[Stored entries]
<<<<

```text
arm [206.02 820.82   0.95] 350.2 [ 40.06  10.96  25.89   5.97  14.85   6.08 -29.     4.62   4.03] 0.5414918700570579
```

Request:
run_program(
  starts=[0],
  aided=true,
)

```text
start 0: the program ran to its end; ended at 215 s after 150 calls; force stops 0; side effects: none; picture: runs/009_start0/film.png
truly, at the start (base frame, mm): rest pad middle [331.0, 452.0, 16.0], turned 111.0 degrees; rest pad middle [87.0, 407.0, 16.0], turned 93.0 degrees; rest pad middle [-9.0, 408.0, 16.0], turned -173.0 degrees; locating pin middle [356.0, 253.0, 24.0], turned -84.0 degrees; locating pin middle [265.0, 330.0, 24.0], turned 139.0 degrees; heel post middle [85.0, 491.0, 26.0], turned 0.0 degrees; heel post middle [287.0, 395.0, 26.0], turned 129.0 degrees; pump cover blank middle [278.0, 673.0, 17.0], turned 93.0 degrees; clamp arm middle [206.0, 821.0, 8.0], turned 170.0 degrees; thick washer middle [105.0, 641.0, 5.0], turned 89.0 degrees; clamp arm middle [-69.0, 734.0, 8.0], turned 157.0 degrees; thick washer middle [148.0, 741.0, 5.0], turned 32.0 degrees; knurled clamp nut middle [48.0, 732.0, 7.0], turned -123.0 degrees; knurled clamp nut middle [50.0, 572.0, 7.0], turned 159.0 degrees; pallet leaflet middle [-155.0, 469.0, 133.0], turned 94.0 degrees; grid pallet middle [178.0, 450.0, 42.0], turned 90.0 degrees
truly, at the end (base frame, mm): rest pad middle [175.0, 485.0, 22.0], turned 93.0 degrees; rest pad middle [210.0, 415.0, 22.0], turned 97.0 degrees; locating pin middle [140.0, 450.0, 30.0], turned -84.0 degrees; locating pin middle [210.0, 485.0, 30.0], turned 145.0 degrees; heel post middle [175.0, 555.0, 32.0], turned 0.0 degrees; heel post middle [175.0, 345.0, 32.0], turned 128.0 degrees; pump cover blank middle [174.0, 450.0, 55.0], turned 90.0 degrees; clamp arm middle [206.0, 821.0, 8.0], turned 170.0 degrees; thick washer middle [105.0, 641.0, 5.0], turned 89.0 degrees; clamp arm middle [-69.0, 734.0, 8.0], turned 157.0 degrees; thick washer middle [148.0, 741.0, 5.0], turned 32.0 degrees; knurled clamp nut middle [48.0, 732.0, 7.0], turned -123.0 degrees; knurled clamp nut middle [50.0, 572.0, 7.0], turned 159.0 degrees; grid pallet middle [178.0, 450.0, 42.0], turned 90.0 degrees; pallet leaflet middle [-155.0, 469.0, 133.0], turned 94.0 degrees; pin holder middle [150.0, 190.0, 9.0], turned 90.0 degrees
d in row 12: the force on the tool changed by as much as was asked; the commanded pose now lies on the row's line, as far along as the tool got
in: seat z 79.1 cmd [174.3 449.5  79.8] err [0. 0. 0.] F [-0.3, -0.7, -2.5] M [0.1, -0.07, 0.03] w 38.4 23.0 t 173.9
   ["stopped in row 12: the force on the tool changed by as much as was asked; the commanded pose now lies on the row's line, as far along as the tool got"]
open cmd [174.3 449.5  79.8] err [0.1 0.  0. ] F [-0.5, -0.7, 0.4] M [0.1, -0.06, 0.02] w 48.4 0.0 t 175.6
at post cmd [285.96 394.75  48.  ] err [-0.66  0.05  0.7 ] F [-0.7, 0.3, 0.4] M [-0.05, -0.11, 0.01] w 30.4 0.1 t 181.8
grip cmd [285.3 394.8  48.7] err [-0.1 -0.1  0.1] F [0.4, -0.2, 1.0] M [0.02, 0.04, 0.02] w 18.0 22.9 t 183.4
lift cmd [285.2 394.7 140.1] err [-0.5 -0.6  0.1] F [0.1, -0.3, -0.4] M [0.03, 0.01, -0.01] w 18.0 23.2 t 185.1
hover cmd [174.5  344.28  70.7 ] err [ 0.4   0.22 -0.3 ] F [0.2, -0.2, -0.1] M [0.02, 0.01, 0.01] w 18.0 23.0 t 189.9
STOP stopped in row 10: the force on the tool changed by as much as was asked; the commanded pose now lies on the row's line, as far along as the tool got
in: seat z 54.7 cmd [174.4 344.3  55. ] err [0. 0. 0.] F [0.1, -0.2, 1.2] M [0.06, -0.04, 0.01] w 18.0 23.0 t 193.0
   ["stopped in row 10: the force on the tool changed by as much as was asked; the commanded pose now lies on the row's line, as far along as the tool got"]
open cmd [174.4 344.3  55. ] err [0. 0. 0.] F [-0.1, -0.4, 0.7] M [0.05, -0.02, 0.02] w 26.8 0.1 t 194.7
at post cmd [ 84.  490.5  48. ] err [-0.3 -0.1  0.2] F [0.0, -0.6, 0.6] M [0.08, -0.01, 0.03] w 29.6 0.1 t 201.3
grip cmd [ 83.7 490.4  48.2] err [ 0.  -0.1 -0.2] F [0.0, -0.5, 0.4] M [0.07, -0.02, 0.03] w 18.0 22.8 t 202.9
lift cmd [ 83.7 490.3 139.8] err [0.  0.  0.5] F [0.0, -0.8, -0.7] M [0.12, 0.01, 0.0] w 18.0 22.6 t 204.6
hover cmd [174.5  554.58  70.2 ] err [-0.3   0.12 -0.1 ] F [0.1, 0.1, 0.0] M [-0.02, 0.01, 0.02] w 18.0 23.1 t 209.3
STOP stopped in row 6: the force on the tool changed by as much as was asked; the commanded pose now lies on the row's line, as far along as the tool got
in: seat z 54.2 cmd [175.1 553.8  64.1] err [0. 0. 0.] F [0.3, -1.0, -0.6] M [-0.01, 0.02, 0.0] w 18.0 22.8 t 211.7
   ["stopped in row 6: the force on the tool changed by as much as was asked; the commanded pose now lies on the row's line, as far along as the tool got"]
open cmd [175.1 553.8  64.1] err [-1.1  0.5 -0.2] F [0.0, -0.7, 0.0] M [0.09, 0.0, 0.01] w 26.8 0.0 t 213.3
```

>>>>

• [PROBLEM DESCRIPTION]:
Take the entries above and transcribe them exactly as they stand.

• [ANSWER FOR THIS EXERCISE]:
```text
arm [206.02 820.82   0.95] 350.2 [ 40.06  10.96  25.89   5.97  14.85   6.08 -29.     4.62   4.03] 0.5414918700570579
```

Request:
run_program(
  starts=[0],
  aided=true,
)

```text
start 0: the program ran to its end; ended at 215 s after 150 calls; force stops 0; side effects: none; picture: runs/009_start0/film.png
truly, at the start (base frame, mm): rest pad middle [331.0, 452.0, 16.0], turned 111.0 degrees; rest pad middle [87.0, 407.0, 16.0], turned 93.0 degrees; rest pad middle [-9.0, 408.0, 16.0], turned -173.0 degrees; locating pin middle [356.0, 253.0, 24.0], turned -84.0 degrees; locating pin middle [265.0, 330.0, 24.0], turned 139.0 degrees; heel post middle [85.0, 491.0, 26.0], turned 0.0 degrees; heel post middle [287.0, 395.0, 26.0], turned 129.0 degrees; pump cover blank middle [278.0, 673.0, 17.0], turned 93.0 degrees; clamp arm middle [206.0, 821.0, 8.0], turned 170.0 degrees; thick washer middle [105.0, 641.0, 5.0], turned 89.0 degrees; clamp arm middle [-69.0, 734.0, 8.0], turned 157.0 degrees; thick washer middle [148.0, 741.0, 5.0], turned 32.0 degrees; knurled clamp nut middle [48.0, 732.0, 7.0], turned -123.0 degrees; knurled clamp nut middle [50.0, 572.0, 7.0], turned 159.0 degrees; pallet leaflet middle [-155.0, 469.0, 133.0], turned 94.0 degrees; grid pallet middle [178.0, 450.0, 42.0], turned 90.0 degrees
truly, at the end (base frame, mm): rest pad middle [175.0, 485.0, 22.0], turned 93.0 degrees; rest pad middle [210.0, 415.0, 22.0], turned 97.0 degrees; locating pin middle [140.0, 450.0, 30.0], turned -84.0 degrees; locating pin middle [210.0, 485.0, 30.0], turned 145.0 degrees; heel post middle [175.0, 555.0, 32.0], turned 0.0 degrees; heel post middle [175.0, 345.0, 32.0], turned 128.0 degrees; pump cover blank middle [174.0, 450.0, 55.0], turned 90.0 degrees; clamp arm middle [206.0, 821.0, 8.0], turned 170.0 degrees; thick washer middle [105.0, 641.0, 5.0], turned 89.0 degrees; clamp arm middle [-69.0, 734.0, 8.0], turned 157.0 degrees; thick washer middle [148.0, 741.0, 5.0], turned 32.0 degrees; knurled clamp nut middle [48.0, 732.0, 7.0], turned -123.0 degrees; knurled clamp nut middle [50.0, 572.0, 7.0], turned 159.0 degrees; grid pallet middle [178.0, 450.0, 42.0], turned 90.0 degrees; pallet leaflet middle [-155.0, 469.0, 133.0], turned 94.0 degrees; pin holder middle [150.0, 190.0, 9.0], turned 90.0 degrees
d in row 12: the force on the tool changed by as much as was asked; the commanded pose now lies on the row's line, as far along as the tool got
in: seat z 79.1 cmd [174.3 449.5  79.8] err [0. 0. 0.] F [-0.3, -0.7, -2.5] M [0.1, -0.07, 0.03] w 38.4 23.0 t 173.9
   ["stopped in row 12: the force on the tool changed by as much as was asked; the commanded pose now lies on the row's line, as far along as the tool got"]
open cmd [174.3 449.5  79.8] err [0.1 0.  0. ] F [-0.5, -0.7, 0.4] M [0.1, -0.06, 0.02] w 48.4 0.0 t 175.6
at post cmd [285.96 394.75  48.  ] err [-0.66  0.05  0.7 ] F [-0.7, 0.3, 0.4] M [-0.05, -0.11, 0.01] w 30.4 0.1 t 181.8
grip cmd [285.3 394.8  48.7] err [-0.1 -0.1  0.1] F [0.4, -0.2, 1.0] M [0.02, 0.04, 0.02] w 18.0 22.9 t 183.4
lift cmd [285.2 394.7 140.1] err [-0.5 -0.6  0.1] F [0.1, -0.3, -0.4] M [0.03, 0.01, -0.01] w 18.0 23.2 t 185.1
hover cmd [174.5  344.28  70.7 ] err [ 0.4   0.22 -0.3 ] F [0.2, -0.2, -0.1] M [0.02, 0.01, 0.01] w 18.0 23.0 t 189.9
STOP stopped in row 10: the force on the tool changed by as much as was asked; the commanded pose now lies on the row's line, as far along as the tool got
in: seat z 54.7 cmd [174.4 344.3  55. ] err [0. 0. 0.] F [0.1, -0.2, 1.2] M [0.06, -0.04, 0.01] w 18.0 23.0 t 193.0
   ["stopped in row 10: the force on the tool changed by as much as was asked; the commanded pose now lies on the row's line, as far along as the tool got"]
open cmd [174.4 344.3  55. ] err [0. 0. 0.] F [-0.1, -0.4, 0.7] M [0.05, -0.02, 0.02] w 26.8 0.1 t 194.7
at post cmd [ 84.  490.5  48. ] err [-0.3 -0.1  0.2] F [0.0, -0.6, 0.6] M [0.08, -0.01, 0.03] w 29.6 0.1 t 201.3
grip cmd [ 83.7 490.4  48.2] err [ 0.  -0.1 -0.2] F [0.0, -0.5, 0.4] M [0.07, -0.02, 0.03] w 18.0 22.8 t 202.9
lift cmd [ 83.7 490.3 139.8] err [0.  0.  0.5] F [0.0, -0.8, -0.7] M [0.12, 0.01, 0.0] w 18.0 22.6 t 204.6
hover cmd [174.5  554.58  70.2 ] err [-0.3   0.12 -0.1 ] F [0.1, 0.1, 0.0] M [-0.02, 0.01, 0.02] w 18.0 23.1 t 209.3
STOP stopped in row 6: the force on the tool changed by as much as was asked; the commanded pose now lies on the row's line, as far along as the tool got
in: seat z 54.2 cmd [175.1 553.8  64.1] err [0. 0. 0.] F [0.3, -1.0, -0.6] M [-0.01, 0.02, 0.0] w 18.0 22.8 t 211.7
   ["stopped in row 6: the force on the tool changed by as much as was asked; the commanded pose now lies on the row's line, as far along as the tool got"]
open cmd [175.1 553.8  64.1] err [-1.1  0.5 -0.2] F [0.0, -0.7, 0.0] M [0.09, 0.0, 0.01] w 26.8 0.0 t 213.3
```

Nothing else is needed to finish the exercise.